Though excited by the trade to the White Sox, Giolito admitted in spring training he wasn’t quite where he yet wanted to be. He struggled early this season at Triple-A Charlotte, posting a 5.40 ERA in his first 16 starts and often failed to pitch deep into games.

But along the way Giolito found his confidence, rediscovered his curveball and began to pitch more consistently. That was the pitcher the White Sox saw on Tuesday night, the one who despite not having his entire arsenal didn’t panic.

Working almost entirely with his fastball -- 69 of his 99 pitchers were four-seamers -- Giolito pitched at a quick pace and got into a rhythm. Giolito got 10 swings and misses, including eight with the fastball, and didn’t walk anyone.

“I felt relaxed,” Giolito said. “I felt confident the whole time.

“I feel like tonight I was able to control the game a lot better. Last year my time in the big leagues the game would speed up on me a lot. I’d walk a guy, give up a couple of base hits and start to kind of get out of control. Tonight, I felt under control, I was able to trust my stuff, it was just those mistakes.”

Giolito’s outing wasn’t perfect. He tried to go inside with fastballs three times and left them over the middle. Jorge Polanco blasted a game-tying solo homer off Giolito in the fourth, Kennys Vargas hit one off him in the fifth and Eddie Rosario hit a two-run, opposite-field shot in the sixth.

[MORE: White Sox may have discovered 'diamond in the rough' in Juan Minaya

But that he was effective enough to keep the White Sox in the game in spite of his offense, which blew bases-loaded opportunities in the second and third innings, and minus all of his pitches wasn’t lost on Omar Narvaez. Narvaez liked how Giolito competed and the way he spotted his fastball in and out, up and down.

“I think he’s going to be one of our best pitchers,” Narvaez said. “His fastball is kind of sneaky and he has a great changeup. He uses it whenever he wants to and he has a really, really good curveball.

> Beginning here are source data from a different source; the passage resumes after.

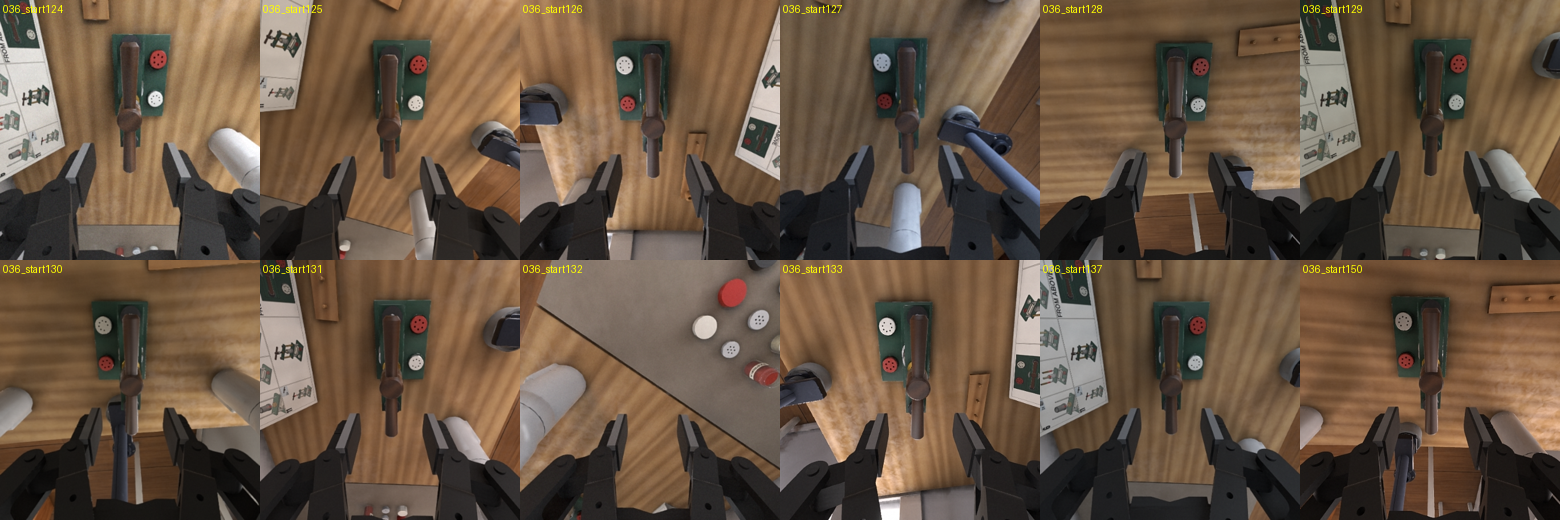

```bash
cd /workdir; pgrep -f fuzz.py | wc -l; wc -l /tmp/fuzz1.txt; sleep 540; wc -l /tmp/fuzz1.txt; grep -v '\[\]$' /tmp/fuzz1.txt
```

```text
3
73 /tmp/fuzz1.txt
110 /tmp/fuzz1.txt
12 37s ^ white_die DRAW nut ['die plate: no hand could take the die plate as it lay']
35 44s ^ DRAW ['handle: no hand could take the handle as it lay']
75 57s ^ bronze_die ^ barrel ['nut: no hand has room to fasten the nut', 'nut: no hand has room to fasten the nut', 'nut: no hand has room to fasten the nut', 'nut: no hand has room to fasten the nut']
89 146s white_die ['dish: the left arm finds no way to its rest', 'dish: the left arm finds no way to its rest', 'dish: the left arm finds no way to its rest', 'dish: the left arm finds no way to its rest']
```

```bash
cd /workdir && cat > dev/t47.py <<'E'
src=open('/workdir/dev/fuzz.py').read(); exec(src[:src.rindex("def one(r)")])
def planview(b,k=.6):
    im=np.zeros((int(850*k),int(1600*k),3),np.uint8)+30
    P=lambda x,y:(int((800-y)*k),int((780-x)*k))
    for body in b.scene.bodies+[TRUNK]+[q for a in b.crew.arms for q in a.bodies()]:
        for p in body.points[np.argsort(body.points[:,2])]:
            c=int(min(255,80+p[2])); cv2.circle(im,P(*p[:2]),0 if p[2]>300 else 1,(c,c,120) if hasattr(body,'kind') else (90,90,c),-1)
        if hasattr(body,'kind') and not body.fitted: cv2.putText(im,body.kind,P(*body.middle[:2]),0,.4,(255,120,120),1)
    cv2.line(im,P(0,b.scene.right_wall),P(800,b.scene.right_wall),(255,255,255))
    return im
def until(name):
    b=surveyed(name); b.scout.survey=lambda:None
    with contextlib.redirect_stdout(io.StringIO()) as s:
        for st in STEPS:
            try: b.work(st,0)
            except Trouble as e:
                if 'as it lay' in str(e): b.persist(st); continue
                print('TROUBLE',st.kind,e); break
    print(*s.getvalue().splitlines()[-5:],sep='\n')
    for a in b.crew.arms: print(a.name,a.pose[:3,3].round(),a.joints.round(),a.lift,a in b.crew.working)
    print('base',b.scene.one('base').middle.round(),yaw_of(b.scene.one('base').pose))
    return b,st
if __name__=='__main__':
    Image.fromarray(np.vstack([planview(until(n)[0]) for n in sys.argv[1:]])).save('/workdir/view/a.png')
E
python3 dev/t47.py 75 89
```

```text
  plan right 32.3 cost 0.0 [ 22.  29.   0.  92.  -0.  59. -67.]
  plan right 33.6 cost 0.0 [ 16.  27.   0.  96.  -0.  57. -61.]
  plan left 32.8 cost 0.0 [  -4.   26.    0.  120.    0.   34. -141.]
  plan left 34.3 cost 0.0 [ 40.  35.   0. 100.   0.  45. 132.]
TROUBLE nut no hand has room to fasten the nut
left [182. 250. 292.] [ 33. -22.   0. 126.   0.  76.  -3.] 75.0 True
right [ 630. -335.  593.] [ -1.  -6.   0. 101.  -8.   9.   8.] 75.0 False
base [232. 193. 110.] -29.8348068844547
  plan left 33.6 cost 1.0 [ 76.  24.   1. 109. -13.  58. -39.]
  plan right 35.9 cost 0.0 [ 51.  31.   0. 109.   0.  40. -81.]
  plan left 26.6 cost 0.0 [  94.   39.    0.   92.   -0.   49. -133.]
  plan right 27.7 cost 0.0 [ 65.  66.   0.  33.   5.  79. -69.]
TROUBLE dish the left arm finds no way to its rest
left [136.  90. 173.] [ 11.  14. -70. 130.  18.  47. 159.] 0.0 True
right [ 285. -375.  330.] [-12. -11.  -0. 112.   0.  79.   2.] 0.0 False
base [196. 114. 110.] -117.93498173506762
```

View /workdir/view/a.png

“He made a lot of good pitches (with the fastball). Every time we worked behind he just came back with the fastball.”

Giolito threw his curveball 12 times and used the changeup 16. While he induced a few groundballs with his curve, Giolito wasn’t as effective in two-strike situations, spiking the pitch in front of the plate. Even so, Giolito felt good about what he accomplished and that’s great for the White Sox.

“I feel like I belong,” Giolito said. “I feel like my stuff plays. I’m happy I didn’t walk anyone tonight. I was able to command the fastball pretty well, but fastball-changeup was pretty much all I had. I wasn’t throwing the curveball as well as I would have liked, but I’m going to work on that for the next start and hopefully be able to command that pitch a little better.”